Ethanol in your fuel
You may or may not have noticed but gasoline in our country is now blended with ethanol. If you look closely at the pumps most are now displaying a sticker claiming the fuel is blended with up to ten percent ethanol. Do you care? Should you care?
Why ethanol? The 1990s started the desire to oxygenate gasoline. Concern about ground level ozone and carbon monoxide from vehicles was increasing particularly in big cities. It was known that certain gasoline additives (ones with lots of free oxygen molecules) would oxygenate fuel and make it burn cleaner thus reducing air pollution from vehicles.
Oxygenated gasoline or as it was designated in the United States, reformulated gasoline was legislated as a must in certain large cities under the 1990 Clean Air Act.
Gradually this requirement spread throughout the country.
The additive and oxygenate of choice was MTBE (the real name is long and maybe only interesting to chemists). MTBE was used to increase fuel octane (in place of lead) in the 80s and then more would be added as an oxygenate.
MTBE soon was recognized as a pollutant. Many gas stations had leaking in ground storage tanks and MTBE was showing up in city water systems. It was highly absorptive in water. In some studies it was shown to be a carcinogen.
So oxygenated fuel was now required in large polluted centres but a new oxygenate was required. Ethanol was identified as just that oxygenate. It was found to provide even more oxygen than MTBE. It is also a renewable resource which can be produced from the starch in grains or cellulosic biomass such as wheat straw, corn stalks, sawdust, paper pulp, wood chips. The list goes on. In the United States most ethanol is made from corn due to federal subsidies.
So the idea of oxygenated fuels spread to Canada under many green initiatives and now all fuel suppliers in Canada must average 5% ethanol in their total fuel sales. The final mandate came down from in Federal Government September 1, 2010.
As with many mandates there are many questions as to the benefits of ethanol. That is a much bigger topic.
For the time being you the consumer must learn to live with our current ethanol blended fuels.
Is your vehicle compatible with E10 fuels. Most likely but it will say so in your owners manual.

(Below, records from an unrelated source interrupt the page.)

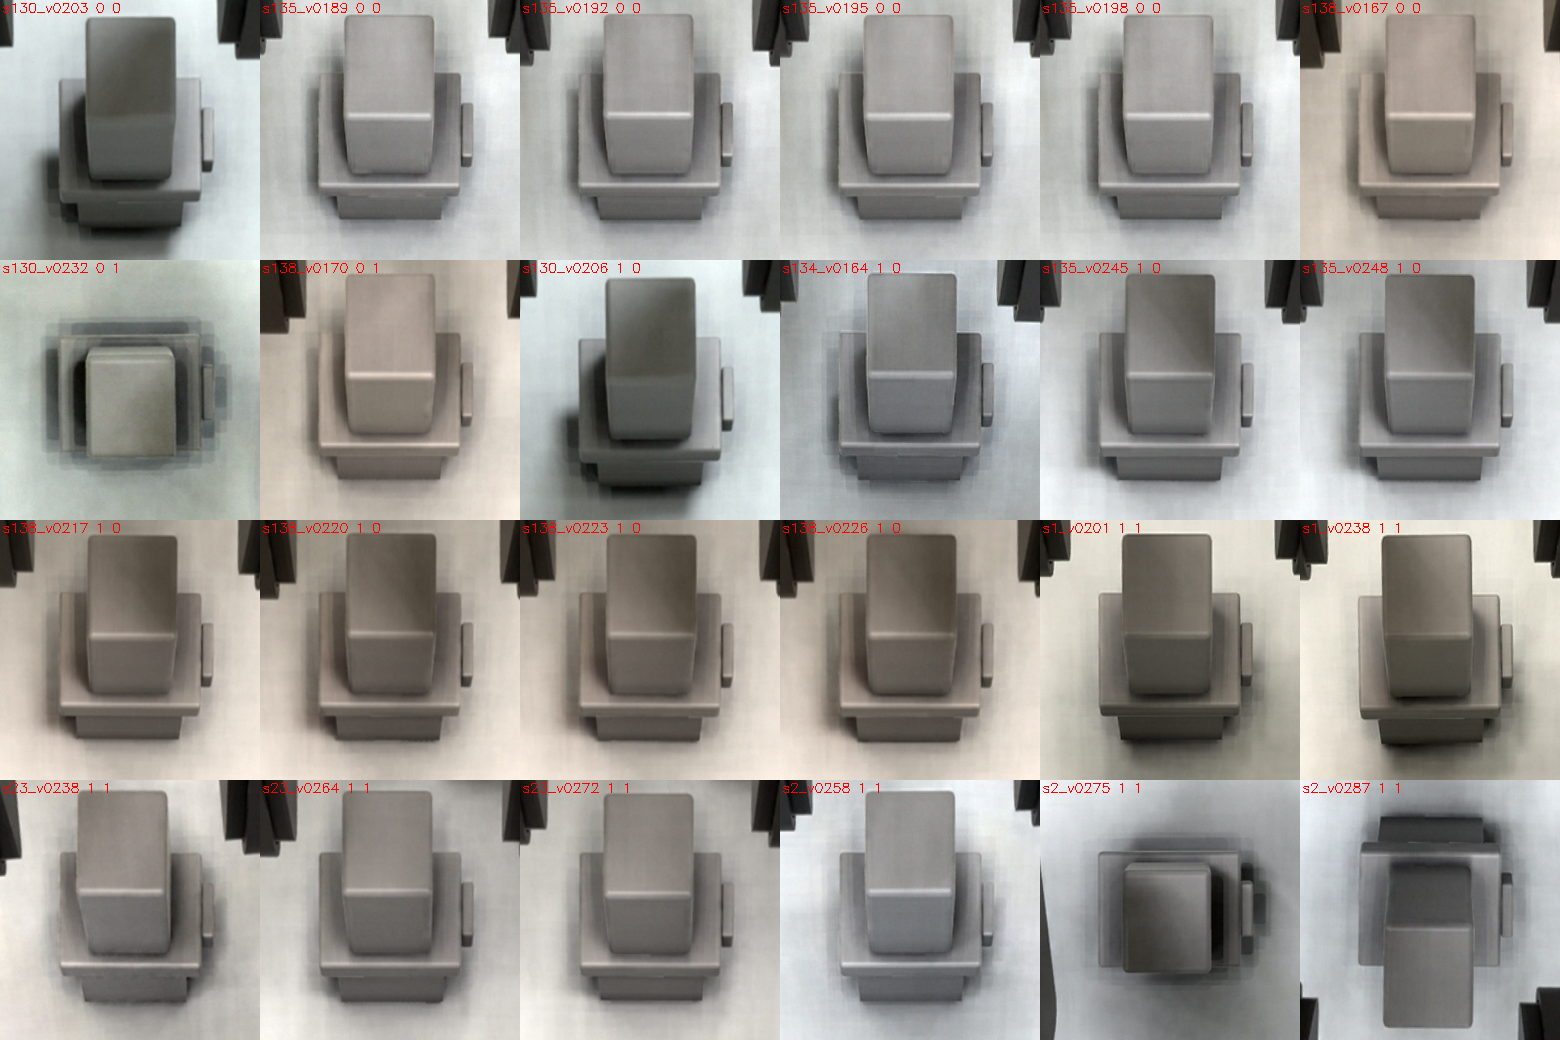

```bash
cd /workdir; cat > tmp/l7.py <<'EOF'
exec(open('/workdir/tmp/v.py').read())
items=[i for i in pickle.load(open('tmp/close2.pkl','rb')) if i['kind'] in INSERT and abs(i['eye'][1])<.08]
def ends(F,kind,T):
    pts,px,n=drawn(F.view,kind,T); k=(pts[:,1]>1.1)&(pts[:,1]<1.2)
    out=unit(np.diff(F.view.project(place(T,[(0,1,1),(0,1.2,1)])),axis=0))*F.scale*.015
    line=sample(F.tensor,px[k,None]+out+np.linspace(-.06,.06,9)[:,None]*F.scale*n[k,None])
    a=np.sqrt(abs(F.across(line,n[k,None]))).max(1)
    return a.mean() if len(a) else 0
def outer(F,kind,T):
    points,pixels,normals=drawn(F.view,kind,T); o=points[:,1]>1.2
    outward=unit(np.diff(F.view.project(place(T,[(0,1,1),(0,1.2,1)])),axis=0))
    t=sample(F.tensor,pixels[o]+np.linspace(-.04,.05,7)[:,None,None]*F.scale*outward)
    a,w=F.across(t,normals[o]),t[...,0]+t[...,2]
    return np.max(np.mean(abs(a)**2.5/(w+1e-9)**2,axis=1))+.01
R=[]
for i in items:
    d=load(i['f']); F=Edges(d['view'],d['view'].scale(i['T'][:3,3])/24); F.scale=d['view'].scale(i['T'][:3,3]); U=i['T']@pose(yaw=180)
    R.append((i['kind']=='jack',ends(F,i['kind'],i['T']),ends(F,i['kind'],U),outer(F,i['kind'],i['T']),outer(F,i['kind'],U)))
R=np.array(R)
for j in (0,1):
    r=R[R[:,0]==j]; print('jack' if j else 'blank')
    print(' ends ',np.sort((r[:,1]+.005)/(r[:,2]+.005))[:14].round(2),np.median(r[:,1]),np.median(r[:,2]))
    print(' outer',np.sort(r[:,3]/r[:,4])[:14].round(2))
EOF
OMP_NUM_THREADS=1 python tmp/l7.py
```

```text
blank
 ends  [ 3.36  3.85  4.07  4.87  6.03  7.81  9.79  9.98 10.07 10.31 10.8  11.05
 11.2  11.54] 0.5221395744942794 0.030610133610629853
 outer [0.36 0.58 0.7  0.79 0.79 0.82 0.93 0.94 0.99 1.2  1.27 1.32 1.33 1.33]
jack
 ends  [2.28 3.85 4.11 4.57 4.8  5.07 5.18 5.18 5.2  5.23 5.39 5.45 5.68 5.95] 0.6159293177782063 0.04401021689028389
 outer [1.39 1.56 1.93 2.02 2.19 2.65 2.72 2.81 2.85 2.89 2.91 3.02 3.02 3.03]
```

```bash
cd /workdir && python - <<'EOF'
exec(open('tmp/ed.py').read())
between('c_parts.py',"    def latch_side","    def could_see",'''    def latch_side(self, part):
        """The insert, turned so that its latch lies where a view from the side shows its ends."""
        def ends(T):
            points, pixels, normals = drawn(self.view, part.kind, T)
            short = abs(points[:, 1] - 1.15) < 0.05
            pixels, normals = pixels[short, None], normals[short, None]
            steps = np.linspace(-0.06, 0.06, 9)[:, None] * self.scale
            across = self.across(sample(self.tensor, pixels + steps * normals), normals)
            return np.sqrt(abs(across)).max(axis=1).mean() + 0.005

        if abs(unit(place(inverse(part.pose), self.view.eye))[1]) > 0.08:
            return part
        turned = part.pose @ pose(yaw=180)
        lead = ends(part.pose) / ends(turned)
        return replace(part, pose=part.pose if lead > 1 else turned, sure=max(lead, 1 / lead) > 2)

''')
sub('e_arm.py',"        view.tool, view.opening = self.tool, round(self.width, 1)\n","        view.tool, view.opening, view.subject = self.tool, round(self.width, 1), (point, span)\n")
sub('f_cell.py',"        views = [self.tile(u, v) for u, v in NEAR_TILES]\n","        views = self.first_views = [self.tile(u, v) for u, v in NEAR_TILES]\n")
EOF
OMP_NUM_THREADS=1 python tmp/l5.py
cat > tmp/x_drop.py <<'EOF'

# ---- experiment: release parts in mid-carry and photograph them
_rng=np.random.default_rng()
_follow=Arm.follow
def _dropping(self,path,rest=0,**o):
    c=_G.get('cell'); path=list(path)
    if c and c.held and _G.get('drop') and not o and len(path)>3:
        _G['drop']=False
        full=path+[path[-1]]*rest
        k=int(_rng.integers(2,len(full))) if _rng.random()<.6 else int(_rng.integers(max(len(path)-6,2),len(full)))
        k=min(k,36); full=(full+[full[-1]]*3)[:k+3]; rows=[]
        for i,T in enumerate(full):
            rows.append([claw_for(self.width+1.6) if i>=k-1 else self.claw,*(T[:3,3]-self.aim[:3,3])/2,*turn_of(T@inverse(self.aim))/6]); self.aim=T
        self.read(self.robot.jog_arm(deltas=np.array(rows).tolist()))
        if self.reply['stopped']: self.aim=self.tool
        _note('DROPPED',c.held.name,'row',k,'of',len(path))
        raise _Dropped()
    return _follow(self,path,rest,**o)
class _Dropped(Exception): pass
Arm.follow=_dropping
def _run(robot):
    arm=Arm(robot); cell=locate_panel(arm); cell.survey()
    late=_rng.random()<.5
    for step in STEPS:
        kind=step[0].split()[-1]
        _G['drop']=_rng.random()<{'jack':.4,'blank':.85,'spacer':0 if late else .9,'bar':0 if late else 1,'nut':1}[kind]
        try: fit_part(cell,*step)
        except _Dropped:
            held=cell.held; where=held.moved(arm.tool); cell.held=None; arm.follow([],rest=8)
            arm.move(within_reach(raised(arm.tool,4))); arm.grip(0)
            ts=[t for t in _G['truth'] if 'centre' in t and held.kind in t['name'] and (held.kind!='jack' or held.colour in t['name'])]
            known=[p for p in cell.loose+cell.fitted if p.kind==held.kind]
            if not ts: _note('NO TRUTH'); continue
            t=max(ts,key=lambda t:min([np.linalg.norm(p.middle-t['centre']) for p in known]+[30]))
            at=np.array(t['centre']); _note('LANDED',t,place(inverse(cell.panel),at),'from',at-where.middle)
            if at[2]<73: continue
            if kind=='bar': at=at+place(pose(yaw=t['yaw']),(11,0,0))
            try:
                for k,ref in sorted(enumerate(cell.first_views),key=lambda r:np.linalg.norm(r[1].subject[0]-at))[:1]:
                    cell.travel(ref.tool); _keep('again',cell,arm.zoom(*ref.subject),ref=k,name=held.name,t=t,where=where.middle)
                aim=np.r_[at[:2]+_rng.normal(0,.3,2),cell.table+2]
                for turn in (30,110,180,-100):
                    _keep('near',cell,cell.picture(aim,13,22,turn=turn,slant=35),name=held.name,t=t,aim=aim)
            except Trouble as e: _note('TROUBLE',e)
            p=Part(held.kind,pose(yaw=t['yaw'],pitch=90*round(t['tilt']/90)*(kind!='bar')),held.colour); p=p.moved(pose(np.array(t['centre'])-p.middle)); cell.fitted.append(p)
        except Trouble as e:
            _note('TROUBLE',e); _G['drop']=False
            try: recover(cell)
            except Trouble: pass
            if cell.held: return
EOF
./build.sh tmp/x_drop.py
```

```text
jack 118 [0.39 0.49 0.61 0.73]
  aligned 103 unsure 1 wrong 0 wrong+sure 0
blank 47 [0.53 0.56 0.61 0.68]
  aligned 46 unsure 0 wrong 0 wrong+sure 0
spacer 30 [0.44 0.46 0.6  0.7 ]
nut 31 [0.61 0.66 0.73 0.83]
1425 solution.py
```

Ethanol is a strong solvent and also an absorber of water. It therefore requires different fuel system materials. It would eat away certain plastics and rubbers as well as having poor lubricating properties.
Most vehicles have fuel system materials that are happy with ethanol but if you have very old vehicles (1970s and older) they may need some fuel system upgrades.
The water absorption properties of ethanol will cause trouble with gasoline fueled equipment that is not used regularly or goes into storage like boats, lawn mowers, weed whackers , snow mobiles, quads etc. For this type of equipment the use of a fuel stabilizer becomes more important to deal with the extra water that is held in the fuel.
You also may or may not have noticed that your vehicle does not get the fuel economy it used to. The addition of ethanol to fuel reduces its energy content by volume. Real world testing shows a 3% reduction in fuel economy with E10 gasoline. I guess a greener atmosphere always costs the consumer more.